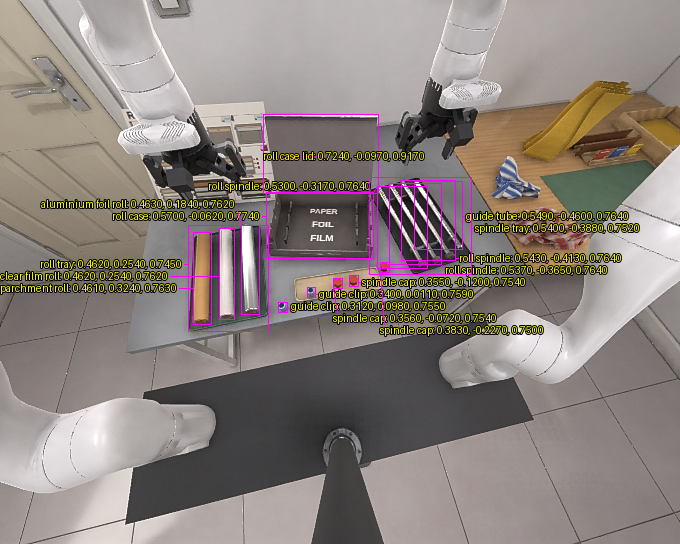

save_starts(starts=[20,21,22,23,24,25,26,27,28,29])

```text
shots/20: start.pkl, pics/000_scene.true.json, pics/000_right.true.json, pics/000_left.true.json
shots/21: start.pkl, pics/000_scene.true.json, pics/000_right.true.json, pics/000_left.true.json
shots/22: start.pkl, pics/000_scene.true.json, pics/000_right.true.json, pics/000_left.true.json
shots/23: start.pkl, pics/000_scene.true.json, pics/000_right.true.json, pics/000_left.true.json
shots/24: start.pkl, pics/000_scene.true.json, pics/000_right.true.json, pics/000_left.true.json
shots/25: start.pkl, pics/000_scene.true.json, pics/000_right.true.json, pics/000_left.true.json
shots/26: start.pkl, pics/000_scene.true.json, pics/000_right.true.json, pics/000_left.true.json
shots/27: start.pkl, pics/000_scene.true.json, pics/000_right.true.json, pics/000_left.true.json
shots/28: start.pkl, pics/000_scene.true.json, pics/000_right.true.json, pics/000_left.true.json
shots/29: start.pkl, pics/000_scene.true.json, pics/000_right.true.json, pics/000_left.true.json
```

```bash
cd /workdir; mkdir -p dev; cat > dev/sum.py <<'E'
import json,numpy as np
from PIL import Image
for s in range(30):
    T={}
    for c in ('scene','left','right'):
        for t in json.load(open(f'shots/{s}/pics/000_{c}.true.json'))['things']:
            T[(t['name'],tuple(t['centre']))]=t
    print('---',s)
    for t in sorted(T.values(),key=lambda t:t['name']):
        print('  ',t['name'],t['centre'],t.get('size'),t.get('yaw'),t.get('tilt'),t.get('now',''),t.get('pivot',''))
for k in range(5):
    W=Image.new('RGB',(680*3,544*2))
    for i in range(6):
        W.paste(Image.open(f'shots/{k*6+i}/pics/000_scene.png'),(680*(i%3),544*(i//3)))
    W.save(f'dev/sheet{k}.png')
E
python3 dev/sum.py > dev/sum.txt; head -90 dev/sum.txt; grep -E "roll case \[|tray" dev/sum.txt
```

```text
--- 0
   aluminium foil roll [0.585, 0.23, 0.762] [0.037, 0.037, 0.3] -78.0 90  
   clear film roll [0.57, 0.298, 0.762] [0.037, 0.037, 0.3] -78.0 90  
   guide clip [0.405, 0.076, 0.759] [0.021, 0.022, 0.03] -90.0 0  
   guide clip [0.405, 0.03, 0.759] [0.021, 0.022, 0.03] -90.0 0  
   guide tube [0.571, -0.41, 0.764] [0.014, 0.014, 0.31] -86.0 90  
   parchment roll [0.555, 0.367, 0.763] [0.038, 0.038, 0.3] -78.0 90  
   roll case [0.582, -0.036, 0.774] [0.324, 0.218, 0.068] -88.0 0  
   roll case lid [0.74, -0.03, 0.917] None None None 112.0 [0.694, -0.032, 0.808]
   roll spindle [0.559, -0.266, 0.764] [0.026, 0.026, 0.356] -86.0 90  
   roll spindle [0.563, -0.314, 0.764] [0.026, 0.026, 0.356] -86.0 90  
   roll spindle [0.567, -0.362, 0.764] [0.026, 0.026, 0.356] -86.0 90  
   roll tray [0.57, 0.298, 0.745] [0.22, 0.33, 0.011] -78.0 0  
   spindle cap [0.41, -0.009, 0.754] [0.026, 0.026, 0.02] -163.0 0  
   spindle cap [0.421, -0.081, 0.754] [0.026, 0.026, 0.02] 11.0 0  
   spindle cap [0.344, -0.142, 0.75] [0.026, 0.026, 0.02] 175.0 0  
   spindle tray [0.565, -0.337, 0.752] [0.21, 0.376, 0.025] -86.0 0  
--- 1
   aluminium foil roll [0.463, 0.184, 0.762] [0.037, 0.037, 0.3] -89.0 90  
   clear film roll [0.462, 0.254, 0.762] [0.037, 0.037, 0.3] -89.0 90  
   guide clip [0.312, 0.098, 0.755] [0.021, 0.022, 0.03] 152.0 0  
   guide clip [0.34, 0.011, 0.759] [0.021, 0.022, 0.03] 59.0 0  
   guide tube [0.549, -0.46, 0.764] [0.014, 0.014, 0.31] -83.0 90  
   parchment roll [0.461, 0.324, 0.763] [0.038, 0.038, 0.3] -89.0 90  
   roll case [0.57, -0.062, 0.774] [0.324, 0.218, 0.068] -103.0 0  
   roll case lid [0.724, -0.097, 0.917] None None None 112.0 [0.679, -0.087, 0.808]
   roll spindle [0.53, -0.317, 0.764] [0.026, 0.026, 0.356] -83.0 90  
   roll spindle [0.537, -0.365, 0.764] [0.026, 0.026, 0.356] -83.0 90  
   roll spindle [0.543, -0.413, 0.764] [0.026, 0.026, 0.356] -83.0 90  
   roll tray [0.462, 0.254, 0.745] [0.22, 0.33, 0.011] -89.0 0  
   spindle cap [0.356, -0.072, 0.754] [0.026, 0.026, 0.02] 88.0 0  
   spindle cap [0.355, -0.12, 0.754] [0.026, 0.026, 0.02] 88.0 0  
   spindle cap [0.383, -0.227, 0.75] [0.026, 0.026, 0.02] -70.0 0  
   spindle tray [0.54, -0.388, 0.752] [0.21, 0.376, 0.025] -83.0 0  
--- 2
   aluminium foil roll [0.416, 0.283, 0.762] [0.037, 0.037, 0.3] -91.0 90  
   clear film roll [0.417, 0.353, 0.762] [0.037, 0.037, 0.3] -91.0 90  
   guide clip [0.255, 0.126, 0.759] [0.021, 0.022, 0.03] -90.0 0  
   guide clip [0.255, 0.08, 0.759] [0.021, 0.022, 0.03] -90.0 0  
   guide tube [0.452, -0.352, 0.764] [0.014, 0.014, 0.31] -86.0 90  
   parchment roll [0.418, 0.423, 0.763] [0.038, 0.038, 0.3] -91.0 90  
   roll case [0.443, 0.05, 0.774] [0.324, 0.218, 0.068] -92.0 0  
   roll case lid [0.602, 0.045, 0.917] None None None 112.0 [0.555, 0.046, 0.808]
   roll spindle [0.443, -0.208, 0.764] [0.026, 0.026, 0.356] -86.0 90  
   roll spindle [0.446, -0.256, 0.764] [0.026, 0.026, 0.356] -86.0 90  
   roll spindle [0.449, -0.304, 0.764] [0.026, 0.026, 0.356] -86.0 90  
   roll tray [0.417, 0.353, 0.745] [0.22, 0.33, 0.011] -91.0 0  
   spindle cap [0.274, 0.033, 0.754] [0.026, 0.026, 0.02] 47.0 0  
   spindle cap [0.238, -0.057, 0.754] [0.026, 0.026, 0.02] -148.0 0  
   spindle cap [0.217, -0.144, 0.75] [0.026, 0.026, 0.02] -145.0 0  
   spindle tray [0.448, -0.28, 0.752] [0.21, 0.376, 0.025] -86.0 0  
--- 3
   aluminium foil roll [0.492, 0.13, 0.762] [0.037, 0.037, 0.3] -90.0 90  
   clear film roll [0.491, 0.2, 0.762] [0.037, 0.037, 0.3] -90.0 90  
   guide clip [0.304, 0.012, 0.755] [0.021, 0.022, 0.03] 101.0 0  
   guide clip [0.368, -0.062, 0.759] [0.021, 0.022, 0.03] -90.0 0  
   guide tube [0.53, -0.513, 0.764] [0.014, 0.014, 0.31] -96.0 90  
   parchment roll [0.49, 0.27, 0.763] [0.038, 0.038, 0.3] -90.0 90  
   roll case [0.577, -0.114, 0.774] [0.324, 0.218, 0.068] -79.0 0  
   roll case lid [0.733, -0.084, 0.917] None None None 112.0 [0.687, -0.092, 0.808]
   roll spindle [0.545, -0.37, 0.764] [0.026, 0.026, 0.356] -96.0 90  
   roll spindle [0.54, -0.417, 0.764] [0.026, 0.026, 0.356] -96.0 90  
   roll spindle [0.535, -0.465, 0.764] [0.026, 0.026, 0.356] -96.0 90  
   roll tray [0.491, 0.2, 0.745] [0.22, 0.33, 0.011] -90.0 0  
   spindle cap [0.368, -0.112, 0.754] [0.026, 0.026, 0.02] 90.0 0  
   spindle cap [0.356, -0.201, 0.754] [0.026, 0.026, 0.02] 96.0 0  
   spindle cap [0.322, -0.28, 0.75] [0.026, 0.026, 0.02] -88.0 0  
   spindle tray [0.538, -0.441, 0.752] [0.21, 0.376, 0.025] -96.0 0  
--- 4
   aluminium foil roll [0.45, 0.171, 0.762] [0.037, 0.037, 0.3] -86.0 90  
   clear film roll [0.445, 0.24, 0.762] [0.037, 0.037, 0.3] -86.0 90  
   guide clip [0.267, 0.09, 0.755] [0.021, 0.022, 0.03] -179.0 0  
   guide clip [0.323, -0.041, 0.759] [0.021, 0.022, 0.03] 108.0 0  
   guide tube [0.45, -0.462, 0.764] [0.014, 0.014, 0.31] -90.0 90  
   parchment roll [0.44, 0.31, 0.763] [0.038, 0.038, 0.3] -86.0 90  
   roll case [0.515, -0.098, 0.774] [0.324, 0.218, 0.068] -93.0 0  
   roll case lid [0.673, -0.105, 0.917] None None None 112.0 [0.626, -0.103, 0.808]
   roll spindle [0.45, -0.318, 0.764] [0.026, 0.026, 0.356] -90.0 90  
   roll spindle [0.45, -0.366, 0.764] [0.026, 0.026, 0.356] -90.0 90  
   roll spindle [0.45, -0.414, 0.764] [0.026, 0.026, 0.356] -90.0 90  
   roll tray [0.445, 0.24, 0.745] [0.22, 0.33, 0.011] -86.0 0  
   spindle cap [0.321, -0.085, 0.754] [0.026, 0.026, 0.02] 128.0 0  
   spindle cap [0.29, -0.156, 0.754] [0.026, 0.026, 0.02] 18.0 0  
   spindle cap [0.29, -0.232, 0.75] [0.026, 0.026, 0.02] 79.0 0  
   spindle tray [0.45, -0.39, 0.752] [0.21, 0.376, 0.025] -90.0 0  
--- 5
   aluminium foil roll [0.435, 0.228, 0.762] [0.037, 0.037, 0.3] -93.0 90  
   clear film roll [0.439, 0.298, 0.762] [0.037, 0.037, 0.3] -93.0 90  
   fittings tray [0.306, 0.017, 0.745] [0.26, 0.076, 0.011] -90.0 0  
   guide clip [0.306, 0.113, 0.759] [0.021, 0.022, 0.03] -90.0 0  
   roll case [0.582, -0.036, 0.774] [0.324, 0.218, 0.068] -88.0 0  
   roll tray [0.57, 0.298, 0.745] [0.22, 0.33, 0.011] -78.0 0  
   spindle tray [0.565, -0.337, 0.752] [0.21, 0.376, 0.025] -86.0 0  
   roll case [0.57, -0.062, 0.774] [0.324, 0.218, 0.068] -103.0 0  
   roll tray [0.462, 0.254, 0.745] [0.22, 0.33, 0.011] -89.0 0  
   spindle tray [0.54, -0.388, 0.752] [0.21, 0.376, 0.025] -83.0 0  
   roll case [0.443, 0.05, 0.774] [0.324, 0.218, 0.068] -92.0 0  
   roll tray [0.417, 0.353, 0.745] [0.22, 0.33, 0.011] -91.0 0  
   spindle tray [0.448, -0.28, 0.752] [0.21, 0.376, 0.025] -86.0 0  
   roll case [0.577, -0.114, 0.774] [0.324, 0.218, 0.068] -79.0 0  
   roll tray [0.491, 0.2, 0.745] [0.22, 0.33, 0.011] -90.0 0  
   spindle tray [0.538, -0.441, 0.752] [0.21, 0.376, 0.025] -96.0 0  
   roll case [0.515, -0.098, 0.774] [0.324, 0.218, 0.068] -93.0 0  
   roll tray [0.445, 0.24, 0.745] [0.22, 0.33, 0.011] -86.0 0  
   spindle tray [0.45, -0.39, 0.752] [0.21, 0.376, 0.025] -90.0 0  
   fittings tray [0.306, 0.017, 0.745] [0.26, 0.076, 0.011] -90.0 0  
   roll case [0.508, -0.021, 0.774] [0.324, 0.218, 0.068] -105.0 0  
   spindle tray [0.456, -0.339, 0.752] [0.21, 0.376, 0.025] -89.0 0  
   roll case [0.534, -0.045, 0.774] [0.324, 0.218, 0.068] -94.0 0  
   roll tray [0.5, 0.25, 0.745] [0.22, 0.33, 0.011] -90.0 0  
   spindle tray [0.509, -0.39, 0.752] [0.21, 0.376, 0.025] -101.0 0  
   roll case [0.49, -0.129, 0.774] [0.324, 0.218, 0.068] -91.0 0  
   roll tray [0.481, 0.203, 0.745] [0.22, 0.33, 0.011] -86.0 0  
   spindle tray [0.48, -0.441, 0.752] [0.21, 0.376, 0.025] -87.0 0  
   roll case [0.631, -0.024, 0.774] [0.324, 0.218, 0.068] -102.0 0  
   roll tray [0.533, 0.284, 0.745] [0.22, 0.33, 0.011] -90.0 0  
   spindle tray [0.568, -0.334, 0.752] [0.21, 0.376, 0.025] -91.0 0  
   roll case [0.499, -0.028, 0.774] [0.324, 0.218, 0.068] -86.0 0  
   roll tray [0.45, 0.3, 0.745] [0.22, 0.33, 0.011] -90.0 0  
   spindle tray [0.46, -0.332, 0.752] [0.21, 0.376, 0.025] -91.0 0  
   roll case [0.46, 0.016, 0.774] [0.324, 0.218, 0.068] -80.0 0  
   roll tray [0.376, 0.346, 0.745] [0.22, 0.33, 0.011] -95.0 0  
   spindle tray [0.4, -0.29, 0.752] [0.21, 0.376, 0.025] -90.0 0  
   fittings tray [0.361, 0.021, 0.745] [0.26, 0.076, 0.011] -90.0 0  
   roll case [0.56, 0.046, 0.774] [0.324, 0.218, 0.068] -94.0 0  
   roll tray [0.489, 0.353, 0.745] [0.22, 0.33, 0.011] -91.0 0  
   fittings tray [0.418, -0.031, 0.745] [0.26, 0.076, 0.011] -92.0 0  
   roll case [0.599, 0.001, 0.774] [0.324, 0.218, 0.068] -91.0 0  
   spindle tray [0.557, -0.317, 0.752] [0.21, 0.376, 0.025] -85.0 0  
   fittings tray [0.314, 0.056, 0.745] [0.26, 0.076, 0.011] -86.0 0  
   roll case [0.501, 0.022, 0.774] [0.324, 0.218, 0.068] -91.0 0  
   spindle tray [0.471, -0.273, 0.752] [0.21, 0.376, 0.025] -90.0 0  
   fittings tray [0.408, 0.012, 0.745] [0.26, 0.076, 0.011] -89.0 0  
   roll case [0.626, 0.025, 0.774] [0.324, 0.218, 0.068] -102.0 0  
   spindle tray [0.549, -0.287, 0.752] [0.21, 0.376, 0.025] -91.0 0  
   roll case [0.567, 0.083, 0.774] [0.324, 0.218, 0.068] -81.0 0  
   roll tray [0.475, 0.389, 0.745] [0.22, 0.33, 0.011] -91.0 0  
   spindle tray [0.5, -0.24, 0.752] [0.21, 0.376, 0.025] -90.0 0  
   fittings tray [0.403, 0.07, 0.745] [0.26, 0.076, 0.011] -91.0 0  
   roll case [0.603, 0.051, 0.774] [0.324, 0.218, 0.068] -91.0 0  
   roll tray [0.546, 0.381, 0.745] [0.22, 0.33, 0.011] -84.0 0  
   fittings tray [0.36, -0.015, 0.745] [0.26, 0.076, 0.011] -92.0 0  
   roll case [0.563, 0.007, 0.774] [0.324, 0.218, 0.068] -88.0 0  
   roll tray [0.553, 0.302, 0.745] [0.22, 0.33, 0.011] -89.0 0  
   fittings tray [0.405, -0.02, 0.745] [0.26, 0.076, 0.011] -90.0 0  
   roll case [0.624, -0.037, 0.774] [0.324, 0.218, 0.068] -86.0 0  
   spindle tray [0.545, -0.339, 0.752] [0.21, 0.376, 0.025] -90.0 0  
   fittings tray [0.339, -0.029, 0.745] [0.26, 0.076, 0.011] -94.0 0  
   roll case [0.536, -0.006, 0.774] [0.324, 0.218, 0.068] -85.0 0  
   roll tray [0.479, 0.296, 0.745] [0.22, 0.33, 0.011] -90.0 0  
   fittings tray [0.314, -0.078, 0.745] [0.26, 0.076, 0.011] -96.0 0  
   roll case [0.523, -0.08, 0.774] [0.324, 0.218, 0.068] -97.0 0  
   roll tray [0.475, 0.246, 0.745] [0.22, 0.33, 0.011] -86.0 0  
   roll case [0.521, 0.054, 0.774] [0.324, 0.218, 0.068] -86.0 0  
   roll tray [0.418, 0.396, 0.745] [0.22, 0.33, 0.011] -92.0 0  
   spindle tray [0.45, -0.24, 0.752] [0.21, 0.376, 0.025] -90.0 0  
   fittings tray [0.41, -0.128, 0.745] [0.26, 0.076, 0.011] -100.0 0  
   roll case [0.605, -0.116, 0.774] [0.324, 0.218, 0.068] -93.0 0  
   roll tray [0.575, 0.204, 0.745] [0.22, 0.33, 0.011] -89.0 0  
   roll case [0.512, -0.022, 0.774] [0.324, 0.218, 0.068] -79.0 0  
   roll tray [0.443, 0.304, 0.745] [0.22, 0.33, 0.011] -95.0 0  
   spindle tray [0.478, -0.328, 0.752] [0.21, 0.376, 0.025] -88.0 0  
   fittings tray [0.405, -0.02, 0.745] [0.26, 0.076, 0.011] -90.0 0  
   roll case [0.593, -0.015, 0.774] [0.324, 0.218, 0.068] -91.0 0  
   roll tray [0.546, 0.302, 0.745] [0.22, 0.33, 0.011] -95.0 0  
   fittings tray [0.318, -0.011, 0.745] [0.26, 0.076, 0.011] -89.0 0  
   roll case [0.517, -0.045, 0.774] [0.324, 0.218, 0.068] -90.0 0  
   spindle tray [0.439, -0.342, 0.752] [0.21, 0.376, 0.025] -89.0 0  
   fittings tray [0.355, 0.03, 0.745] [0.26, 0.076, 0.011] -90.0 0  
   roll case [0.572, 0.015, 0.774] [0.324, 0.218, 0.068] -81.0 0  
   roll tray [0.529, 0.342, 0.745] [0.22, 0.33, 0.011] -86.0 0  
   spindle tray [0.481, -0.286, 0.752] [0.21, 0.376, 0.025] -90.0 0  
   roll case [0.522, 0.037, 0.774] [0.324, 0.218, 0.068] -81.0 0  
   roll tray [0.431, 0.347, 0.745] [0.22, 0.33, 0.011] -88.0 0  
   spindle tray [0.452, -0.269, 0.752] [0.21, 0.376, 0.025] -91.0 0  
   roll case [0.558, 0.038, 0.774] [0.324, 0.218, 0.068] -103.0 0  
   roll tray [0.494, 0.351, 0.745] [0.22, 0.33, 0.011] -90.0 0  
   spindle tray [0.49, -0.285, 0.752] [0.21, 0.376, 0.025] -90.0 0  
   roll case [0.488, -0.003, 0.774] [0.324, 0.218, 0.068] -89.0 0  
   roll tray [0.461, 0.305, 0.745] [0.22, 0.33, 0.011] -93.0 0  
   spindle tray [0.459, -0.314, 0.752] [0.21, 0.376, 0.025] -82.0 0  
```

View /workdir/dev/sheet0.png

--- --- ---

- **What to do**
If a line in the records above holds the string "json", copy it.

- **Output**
shots/20: start.pkl, pics/000_scene.true.json, pics/000_right.true.json, pics/000_left.true.json
shots/21: start.pkl, pics/000_scene.true.json, pics/000_right.true.json, pics/000_left.true.json
shots/22: start.pkl, pics/000_scene.true.json, pics/000_right.true.json, pics/000_left.true.json
shots/23: start.pkl, pics/000_scene.true.json, pics/000_right.true.json, pics/000_left.true.json
shots/24: start.pkl, pics/000_scene.true.json, pics/000_right.true.json, pics/000_left.true.json
shots/25: start.pkl, pics/000_scene.true.json, pics/000_right.true.json, pics/000_left.true.json
shots/26: start.pkl, pics/000_scene.true.json, pics/000_right.true.json, pics/000_left.true.json
shots/27: start.pkl, pics/000_scene.true.json, pics/000_right.true.json, pics/000_left.true.json
shots/28: start.pkl, pics/000_scene.true.json, pics/000_right.true.json, pics/000_left.true.json
shots/29: start.pkl, pics/000_scene.true.json, pics/000_right.true.json, pics/000_left.true.json
import json,numpy as np
        for t in json.load(open(f'shots/{s}/pics/000_{c}.true.json'))['things']:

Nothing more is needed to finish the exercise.